The US is withdrawing from Afghanistan after suffering “crushing defeat” in its longest war.

By Syed Zafar Mehdi

 

After 20 long years of costly and futile military adventurism, Americans are retreating from war-ravaged Afghanistan, the ‘graveyard of empires’, as the Taliban make rapid gains across the country.

Militaristic meddling in developing nations – or in other words ‘foreign military invasions’ – has been a defining feature of American foreign policy from the late 1940s.

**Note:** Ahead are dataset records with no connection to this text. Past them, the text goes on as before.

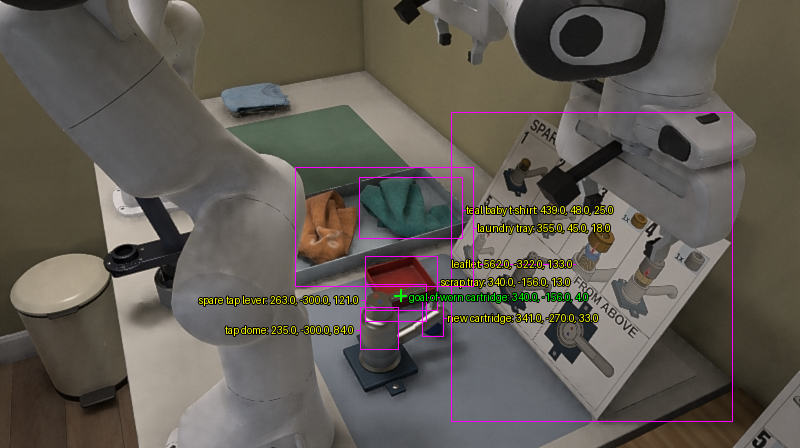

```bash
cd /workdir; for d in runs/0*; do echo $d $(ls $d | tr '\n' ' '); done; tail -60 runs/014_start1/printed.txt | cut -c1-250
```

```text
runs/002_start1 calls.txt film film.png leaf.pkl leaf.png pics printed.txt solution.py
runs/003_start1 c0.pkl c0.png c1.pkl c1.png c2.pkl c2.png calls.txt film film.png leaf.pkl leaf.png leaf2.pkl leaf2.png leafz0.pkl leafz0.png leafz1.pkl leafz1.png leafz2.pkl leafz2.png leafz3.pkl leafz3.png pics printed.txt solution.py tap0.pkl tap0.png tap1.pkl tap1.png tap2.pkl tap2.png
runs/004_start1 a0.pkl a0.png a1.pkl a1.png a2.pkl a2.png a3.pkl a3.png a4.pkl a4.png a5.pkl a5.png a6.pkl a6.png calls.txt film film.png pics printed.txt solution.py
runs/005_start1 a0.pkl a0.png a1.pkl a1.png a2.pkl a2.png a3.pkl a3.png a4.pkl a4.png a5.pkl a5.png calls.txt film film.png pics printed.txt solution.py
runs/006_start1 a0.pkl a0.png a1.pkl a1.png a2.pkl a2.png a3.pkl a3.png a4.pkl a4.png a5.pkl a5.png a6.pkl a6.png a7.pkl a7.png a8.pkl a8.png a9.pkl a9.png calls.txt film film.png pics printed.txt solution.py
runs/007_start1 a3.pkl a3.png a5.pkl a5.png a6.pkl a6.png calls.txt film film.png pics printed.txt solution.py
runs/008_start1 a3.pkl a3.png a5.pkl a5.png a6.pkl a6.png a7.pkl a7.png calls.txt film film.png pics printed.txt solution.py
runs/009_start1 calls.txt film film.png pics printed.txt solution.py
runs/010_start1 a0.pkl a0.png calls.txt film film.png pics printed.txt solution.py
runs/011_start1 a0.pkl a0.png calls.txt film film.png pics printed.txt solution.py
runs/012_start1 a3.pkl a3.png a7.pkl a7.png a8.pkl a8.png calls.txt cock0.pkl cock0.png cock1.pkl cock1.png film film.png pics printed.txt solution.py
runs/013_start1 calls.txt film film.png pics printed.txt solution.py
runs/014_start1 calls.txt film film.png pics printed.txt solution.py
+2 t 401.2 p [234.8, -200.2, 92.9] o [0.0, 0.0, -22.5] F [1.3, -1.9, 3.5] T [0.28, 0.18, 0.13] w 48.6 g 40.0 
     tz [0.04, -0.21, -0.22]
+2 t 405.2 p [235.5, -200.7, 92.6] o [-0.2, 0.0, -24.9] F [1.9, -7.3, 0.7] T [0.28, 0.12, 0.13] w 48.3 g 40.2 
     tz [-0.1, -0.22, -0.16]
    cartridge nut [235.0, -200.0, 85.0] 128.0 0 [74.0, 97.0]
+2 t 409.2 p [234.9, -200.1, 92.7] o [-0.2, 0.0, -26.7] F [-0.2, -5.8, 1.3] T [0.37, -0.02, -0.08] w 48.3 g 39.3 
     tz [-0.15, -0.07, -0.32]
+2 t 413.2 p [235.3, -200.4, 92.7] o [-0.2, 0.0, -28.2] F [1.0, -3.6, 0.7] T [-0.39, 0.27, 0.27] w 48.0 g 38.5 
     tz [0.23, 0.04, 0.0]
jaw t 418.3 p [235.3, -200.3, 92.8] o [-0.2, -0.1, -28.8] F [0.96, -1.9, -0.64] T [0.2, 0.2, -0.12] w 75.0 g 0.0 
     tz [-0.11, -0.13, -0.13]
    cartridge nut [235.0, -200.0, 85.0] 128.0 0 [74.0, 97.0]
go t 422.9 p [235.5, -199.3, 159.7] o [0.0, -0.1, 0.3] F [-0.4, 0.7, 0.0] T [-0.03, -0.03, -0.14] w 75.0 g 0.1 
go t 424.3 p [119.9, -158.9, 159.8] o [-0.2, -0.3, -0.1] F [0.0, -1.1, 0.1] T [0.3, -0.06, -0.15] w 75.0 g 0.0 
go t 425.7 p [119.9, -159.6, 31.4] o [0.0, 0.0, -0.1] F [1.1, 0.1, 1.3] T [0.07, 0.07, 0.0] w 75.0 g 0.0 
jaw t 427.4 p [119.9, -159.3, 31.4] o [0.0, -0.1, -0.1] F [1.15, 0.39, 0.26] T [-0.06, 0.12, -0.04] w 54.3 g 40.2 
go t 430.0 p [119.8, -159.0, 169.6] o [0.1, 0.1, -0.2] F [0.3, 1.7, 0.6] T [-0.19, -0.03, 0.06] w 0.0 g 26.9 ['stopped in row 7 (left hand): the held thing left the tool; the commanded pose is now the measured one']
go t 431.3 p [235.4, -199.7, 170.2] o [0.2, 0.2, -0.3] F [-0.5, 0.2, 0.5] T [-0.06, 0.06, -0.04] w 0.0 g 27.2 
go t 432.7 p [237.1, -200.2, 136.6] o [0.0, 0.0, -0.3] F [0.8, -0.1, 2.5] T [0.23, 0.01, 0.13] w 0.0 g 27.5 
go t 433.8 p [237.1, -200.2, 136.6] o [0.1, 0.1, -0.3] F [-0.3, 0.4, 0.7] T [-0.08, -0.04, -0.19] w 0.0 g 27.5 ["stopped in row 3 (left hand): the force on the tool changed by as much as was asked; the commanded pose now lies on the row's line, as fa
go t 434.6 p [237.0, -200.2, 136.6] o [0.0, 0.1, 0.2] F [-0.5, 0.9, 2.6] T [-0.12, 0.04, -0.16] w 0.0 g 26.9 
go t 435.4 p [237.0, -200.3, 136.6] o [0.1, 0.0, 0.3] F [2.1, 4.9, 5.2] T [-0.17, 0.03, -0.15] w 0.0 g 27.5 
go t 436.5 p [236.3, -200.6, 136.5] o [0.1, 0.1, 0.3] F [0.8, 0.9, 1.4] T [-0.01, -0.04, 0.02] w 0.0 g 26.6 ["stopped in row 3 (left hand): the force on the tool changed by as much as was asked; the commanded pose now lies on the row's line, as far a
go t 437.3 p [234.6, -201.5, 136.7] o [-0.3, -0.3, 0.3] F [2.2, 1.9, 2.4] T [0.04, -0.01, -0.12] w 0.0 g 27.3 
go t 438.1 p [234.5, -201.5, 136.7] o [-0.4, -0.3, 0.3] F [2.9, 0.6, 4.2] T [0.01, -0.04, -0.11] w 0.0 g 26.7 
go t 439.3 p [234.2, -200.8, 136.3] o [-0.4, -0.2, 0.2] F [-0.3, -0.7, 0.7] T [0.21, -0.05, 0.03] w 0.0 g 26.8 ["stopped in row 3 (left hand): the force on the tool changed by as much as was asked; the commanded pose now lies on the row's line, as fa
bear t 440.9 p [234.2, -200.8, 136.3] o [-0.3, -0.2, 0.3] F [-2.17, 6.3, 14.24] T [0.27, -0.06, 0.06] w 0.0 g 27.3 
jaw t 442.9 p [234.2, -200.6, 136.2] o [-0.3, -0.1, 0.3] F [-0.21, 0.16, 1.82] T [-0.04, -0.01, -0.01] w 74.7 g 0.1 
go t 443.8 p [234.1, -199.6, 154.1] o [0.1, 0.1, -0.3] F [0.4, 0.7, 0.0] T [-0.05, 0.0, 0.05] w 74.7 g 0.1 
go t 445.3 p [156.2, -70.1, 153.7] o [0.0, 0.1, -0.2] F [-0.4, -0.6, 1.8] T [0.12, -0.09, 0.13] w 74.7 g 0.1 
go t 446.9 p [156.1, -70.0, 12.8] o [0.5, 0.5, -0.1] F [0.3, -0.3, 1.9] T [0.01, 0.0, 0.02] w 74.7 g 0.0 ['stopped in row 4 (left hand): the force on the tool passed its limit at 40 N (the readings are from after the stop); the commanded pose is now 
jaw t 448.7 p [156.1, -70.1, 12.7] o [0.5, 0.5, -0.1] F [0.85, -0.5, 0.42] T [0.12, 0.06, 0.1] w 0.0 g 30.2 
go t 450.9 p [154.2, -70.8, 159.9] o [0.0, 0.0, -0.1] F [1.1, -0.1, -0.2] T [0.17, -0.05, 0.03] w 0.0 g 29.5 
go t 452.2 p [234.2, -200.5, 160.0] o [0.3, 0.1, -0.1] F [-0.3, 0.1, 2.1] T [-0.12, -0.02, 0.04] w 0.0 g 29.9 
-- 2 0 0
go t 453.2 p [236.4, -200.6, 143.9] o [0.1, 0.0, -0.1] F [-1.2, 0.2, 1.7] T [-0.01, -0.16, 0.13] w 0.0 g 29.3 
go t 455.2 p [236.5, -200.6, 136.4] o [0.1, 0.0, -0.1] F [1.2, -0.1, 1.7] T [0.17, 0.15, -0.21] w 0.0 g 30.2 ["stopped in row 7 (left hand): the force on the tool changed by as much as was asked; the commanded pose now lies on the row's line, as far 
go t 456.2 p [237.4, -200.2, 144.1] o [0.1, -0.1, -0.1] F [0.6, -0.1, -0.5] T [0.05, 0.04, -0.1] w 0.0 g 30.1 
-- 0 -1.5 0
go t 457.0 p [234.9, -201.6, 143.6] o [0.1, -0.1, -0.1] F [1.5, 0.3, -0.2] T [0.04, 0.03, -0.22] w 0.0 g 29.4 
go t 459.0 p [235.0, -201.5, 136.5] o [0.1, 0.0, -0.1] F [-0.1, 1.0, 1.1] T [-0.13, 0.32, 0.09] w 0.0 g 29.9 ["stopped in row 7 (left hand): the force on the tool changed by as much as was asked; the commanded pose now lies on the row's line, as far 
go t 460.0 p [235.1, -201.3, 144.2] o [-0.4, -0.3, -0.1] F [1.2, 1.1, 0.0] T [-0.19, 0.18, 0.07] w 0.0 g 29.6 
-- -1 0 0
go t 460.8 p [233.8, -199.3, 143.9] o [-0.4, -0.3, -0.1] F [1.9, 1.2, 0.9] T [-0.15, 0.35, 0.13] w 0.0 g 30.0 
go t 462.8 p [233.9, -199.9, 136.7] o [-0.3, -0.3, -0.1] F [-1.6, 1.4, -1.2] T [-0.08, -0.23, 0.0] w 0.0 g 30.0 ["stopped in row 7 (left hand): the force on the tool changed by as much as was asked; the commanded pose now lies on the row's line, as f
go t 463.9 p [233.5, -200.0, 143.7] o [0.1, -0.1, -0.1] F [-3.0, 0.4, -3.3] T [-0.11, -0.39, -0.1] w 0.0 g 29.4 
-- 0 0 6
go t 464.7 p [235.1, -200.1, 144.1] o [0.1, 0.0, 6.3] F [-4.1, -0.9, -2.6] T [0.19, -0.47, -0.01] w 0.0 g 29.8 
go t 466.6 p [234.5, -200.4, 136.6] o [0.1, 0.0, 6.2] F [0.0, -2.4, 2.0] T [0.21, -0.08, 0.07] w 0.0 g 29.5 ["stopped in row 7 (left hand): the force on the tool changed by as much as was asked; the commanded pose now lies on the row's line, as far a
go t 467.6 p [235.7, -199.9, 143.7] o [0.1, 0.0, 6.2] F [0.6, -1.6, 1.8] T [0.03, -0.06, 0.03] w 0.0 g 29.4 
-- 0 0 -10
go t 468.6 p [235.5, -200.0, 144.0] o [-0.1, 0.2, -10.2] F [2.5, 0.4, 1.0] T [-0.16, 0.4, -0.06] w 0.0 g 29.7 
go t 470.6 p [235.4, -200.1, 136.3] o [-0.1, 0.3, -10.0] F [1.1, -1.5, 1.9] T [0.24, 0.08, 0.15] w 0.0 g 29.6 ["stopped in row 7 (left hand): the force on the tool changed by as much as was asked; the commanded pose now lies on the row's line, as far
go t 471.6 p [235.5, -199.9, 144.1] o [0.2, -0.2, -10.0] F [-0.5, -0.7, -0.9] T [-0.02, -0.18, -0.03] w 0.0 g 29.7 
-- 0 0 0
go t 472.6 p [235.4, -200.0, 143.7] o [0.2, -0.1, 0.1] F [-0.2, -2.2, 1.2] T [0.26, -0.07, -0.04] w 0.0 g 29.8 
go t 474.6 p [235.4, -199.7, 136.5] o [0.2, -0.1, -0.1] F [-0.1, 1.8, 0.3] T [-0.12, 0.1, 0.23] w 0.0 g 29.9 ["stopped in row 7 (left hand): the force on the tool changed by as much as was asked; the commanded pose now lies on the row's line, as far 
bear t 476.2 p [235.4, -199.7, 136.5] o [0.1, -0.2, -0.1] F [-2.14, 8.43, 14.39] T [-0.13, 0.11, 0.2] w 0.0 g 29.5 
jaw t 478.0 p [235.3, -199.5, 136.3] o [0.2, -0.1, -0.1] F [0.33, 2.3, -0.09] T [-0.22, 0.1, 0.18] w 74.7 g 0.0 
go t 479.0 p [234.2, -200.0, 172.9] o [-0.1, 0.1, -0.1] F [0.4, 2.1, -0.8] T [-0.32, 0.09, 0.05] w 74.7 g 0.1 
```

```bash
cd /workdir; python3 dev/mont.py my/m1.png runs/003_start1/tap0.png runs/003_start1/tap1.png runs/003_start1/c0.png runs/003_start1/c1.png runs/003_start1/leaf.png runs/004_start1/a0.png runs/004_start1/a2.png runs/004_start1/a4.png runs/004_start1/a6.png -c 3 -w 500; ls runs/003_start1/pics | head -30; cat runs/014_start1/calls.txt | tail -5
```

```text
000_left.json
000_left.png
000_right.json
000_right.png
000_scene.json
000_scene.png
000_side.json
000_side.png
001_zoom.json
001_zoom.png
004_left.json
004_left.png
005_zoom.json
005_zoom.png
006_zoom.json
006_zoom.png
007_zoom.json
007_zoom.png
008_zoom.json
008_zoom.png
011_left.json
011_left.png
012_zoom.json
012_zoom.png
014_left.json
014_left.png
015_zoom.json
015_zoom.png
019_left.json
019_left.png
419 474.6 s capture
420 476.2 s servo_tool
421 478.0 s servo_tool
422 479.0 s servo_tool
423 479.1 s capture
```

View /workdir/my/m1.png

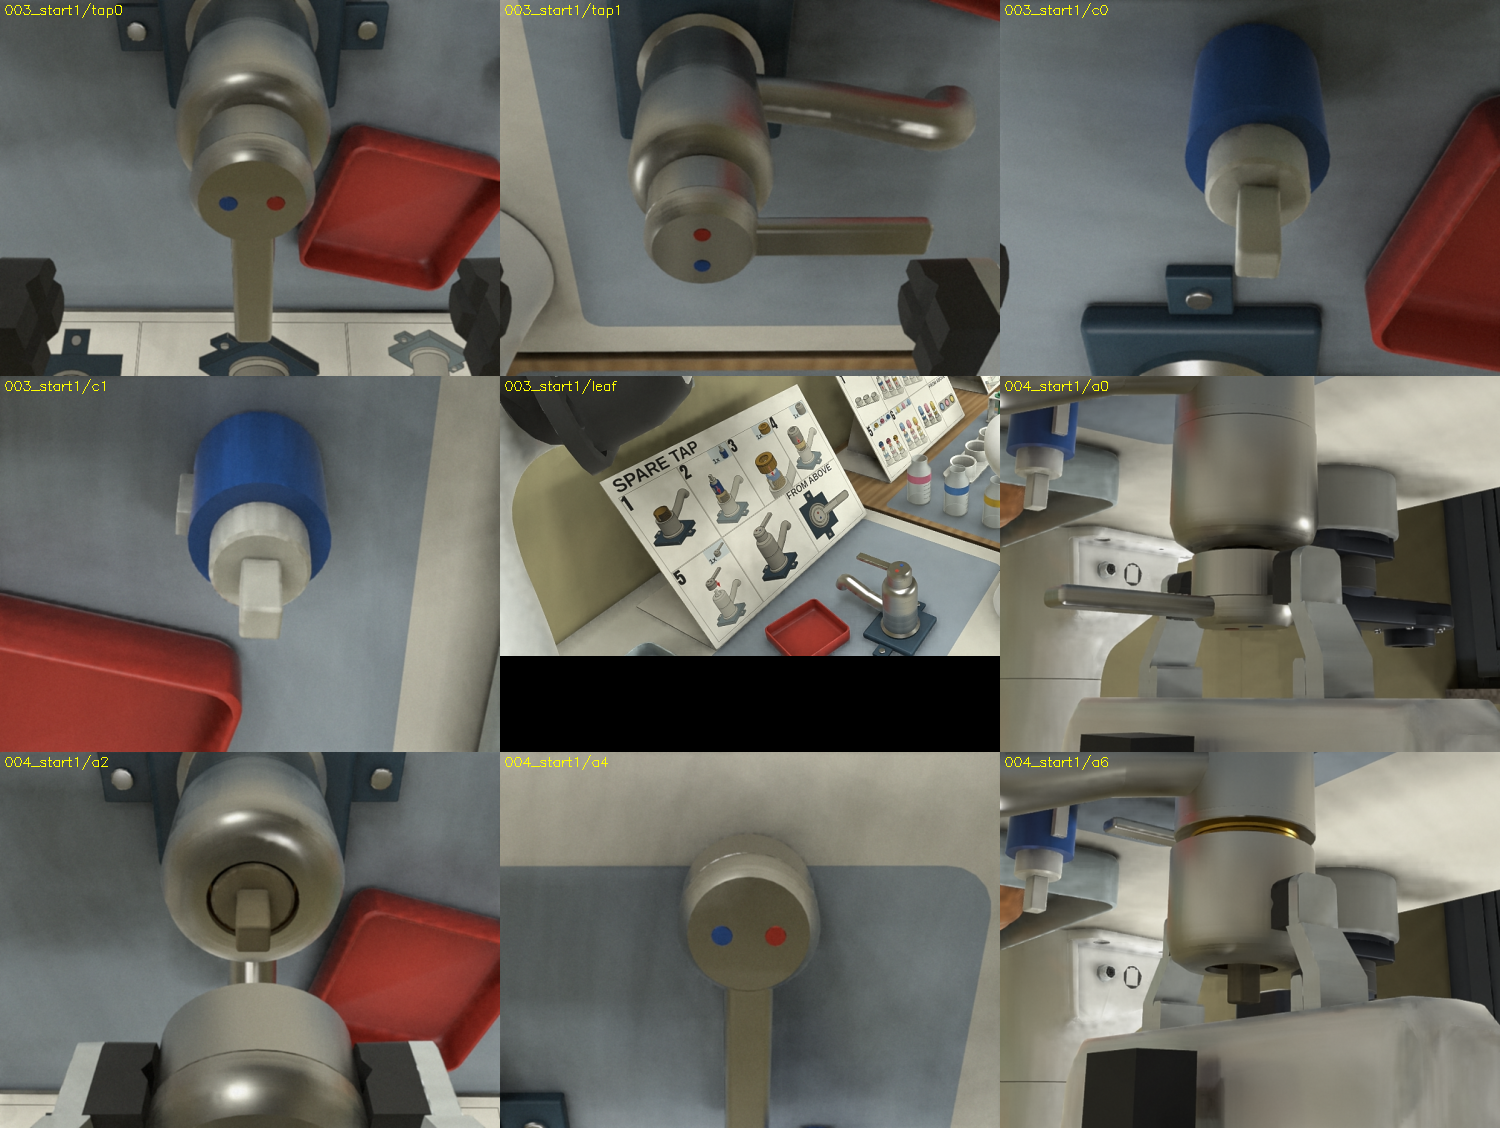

Vietnam, Guatemala, El Salvador, Panama, Cuba, Nicaragua, Congo, Haiti, Grenada, Greece, Cambodia, Iraq, Syria, Yemen, Afghanistan et cetera – the marauding US mercenaries have left a trail of destruction and death in virtually every corner of the world.

As American author Noam Chomsky writes in ‘Western State Terrorism’, “The guiding principle, it appears, is that the US is a lawless terrorist state and this is right and just, whatever the world may think, whatever the international institutions may declare.”

That the US miserably lost the plot in Afghanistan is no secret, but to come back after 20 years of bloody mayhem and say there is no ‘military solution’ to the protracted crisis is an affront to humanity.

To understand reasons behind America’s crushing defeat in its longest war, it’s imperative to wind back to 2001, after the cataclysmic events of 9/11.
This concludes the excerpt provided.